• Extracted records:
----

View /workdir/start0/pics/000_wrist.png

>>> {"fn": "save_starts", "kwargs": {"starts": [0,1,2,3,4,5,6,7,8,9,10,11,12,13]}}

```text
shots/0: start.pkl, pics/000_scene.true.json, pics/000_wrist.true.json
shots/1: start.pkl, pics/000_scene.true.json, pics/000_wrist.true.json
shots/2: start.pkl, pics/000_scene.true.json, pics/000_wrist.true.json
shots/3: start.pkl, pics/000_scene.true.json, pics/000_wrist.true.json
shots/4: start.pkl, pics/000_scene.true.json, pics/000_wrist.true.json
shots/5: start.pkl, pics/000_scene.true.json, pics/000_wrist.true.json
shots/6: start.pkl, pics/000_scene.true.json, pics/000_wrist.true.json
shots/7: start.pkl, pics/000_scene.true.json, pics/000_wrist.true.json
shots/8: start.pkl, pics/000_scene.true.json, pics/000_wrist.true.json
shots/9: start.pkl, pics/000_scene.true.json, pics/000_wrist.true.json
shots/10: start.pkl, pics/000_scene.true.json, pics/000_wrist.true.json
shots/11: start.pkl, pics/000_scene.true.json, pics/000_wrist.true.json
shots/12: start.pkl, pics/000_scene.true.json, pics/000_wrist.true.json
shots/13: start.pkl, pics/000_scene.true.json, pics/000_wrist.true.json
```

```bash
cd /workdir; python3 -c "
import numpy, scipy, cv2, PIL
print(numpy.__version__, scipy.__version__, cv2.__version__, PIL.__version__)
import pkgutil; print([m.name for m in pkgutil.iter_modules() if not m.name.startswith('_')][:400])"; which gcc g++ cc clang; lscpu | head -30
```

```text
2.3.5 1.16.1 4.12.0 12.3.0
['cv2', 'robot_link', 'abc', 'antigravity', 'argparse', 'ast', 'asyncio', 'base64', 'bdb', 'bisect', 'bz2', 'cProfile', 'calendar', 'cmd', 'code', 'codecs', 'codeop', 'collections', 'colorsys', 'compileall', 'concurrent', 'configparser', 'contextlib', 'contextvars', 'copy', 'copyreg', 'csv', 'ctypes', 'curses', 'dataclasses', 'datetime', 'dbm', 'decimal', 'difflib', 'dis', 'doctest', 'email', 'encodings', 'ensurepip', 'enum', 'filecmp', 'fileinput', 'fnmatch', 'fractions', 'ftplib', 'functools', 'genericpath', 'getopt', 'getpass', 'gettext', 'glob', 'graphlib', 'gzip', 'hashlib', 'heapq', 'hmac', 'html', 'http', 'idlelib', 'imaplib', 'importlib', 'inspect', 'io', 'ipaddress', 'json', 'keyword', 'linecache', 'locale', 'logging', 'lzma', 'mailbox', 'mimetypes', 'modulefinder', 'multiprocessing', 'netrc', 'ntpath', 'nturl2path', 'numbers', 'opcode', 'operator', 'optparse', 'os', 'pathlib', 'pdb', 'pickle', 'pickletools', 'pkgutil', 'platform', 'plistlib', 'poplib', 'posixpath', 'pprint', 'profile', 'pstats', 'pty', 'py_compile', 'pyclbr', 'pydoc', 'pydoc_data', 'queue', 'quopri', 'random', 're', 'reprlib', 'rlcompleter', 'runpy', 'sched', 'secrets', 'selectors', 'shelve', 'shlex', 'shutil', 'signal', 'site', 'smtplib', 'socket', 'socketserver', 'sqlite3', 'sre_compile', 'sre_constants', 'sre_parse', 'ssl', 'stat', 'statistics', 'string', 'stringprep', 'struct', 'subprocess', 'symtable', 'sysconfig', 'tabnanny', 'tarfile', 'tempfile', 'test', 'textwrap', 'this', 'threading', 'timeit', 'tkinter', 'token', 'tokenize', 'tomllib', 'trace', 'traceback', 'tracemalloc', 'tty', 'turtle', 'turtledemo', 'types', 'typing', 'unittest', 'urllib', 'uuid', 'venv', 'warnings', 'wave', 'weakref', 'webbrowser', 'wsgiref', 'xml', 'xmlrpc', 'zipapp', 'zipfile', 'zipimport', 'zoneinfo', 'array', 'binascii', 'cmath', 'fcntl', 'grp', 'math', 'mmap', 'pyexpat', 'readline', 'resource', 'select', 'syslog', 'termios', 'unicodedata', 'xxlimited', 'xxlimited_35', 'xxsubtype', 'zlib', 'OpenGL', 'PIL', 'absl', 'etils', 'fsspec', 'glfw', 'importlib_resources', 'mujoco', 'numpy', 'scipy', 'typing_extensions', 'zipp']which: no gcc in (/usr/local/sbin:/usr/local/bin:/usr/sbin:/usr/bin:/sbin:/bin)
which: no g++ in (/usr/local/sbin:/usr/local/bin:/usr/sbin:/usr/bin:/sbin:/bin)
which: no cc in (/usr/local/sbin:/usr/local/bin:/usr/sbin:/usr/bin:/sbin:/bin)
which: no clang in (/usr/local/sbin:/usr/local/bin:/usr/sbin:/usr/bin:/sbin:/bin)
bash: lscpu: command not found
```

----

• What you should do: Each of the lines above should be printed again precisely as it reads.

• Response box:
View /workdir/start0/pics/000_wrist.png

>>> {"fn": "save_starts", "kwargs": {"starts": [0,1,2,3,4,5,6,7,8,9,10,11,12,13]}}

```text
shots/0: start.pkl, pics/000_scene.true.json, pics/000_wrist.true.json
shots/1: start.pkl, pics/000_scene.true.json, pics/000_wrist.true.json
shots/2: start.pkl, pics/000_scene.true.json, pics/000_wrist.true.json
shots/3: start.pkl, pics/000_scene.true.json, pics/000_wrist.true.json
shots/4: start.pkl, pics/000_scene.true.json, pics/000_wrist.true.json
shots/5: start.pkl, pics/000_scene.true.json, pics/000_wrist.true.json
shots/6: start.pkl, pics/000_scene.true.json, pics/000_wrist.true.json
shots/7: start.pkl, pics/000_scene.true.json, pics/000_wrist.true.json
shots/8: start.pkl, pics/000_scene.true.json, pics/000_wrist.true.json
shots/9: start.pkl, pics/000_scene.true.json, pics/000_wrist.true.json
shots/10: start.pkl, pics/000_scene.true.json, pics/000_wrist.true.json
shots/11: start.pkl, pics/000_scene.true.json, pics/000_wrist.true.json
shots/12: start.pkl, pics/000_scene.true.json, pics/000_wrist.true.json
shots/13: start.pkl, pics/000_scene.true.json, pics/000_wrist.true.json
```

```bash
cd /workdir; python3 -c "
import numpy, scipy, cv2, PIL
print(numpy.__version__, scipy.__version__, cv2.__version__, PIL.__version__)
import pkgutil; print([m.name for m in pkgutil.iter_modules() if not m.name.startswith('_')][:400])"; which gcc g++ cc clang; lscpu | head -30
```

```text
2.3.5 1.16.1 4.12.0 12.3.0
['cv2', 'robot_link', 'abc', 'antigravity', 'argparse', 'ast', 'asyncio', 'base64', 'bdb', 'bisect', 'bz2', 'cProfile', 'calendar', 'cmd', 'code', 'codecs', 'codeop', 'collections', 'colorsys', 'compileall', 'concurrent', 'configparser', 'contextlib', 'contextvars', 'copy', 'copyreg', 'csv', 'ctypes', 'curses', 'dataclasses', 'datetime', 'dbm', 'decimal', 'difflib', 'dis', 'doctest', 'email', 'encodings', 'ensurepip', 'enum', 'filecmp', 'fileinput', 'fnmatch', 'fractions', 'ftplib', 'functools', 'genericpath', 'getopt', 'getpass', 'gettext', 'glob', 'graphlib', 'gzip', 'hashlib', 'heapq', 'hmac', 'html', 'http', 'idlelib', 'imaplib', 'importlib', 'inspect', 'io', 'ipaddress', 'json', 'keyword', 'linecache', 'locale', 'logging', 'lzma', 'mailbox', 'mimetypes', 'modulefinder', 'multiprocessing', 'netrc', 'ntpath', 'nturl2path', 'numbers', 'opcode', 'operator', 'optparse', 'os', 'pathlib', 'pdb', 'pickle', 'pickletools', 'pkgutil', 'platform', 'plistlib', 'poplib', 'posixpath', 'pprint', 'profile', 'pstats', 'pty', 'py_compile', 'pyclbr', 'pydoc', 'pydoc_data', 'queue', 'quopri', 'random', 're', 'reprlib', 'rlcompleter', 'runpy', 'sched', 'secrets', 'selectors', 'shelve', 'shlex', 'shutil', 'signal', 'site', 'smtplib', 'socket', 'socketserver', 'sqlite3', 'sre_compile', 'sre_constants', 'sre_parse', 'ssl', 'stat', 'statistics', 'string', 'stringprep', 'struct', 'subprocess', 'symtable', 'sysconfig', 'tabnanny', 'tarfile', 'tempfile', 'test', 'textwrap', 'this', 'threading', 'timeit', 'tkinter', 'token', 'tokenize', 'tomllib', 'trace', 'traceback', 'tracemalloc', 'tty', 'turtle', 'turtledemo', 'types', 'typing', 'unittest', 'urllib', 'uuid', 'venv', 'warnings', 'wave', 'weakref', 'webbrowser', 'wsgiref', 'xml', 'xmlrpc', 'zipapp', 'zipfile', 'zipimport', 'zoneinfo', 'array', 'binascii', 'cmath', 'fcntl', 'grp', 'math', 'mmap', 'pyexpat', 'readline', 'resource', 'select', 'syslog', 'termios', 'unicodedata', 'xxlimited', 'xxlimited_35', 'xxsubtype', 'zlib', 'OpenGL', 'PIL', 'absl', 'etils', 'fsspec', 'glfw', 'importlib_resources', 'mujoco', 'numpy', 'scipy', 'typing_extensions', 'zipp']which: no gcc in (/usr/local/sbin:/usr/local/bin:/usr/sbin:/usr/bin:/sbin:/bin)
which: no g++ in (/usr/local/sbin:/usr/local/bin:/usr/sbin:/usr/bin:/sbin:/bin)
which: no cc in (/usr/local/sbin:/usr/local/bin:/usr/sbin:/usr/bin:/sbin:/bin)
which: no clang in (/usr/local/sbin:/usr/local/bin:/usr/sbin:/usr/bin:/sbin:/bin)
bash: lscpu: command not found
```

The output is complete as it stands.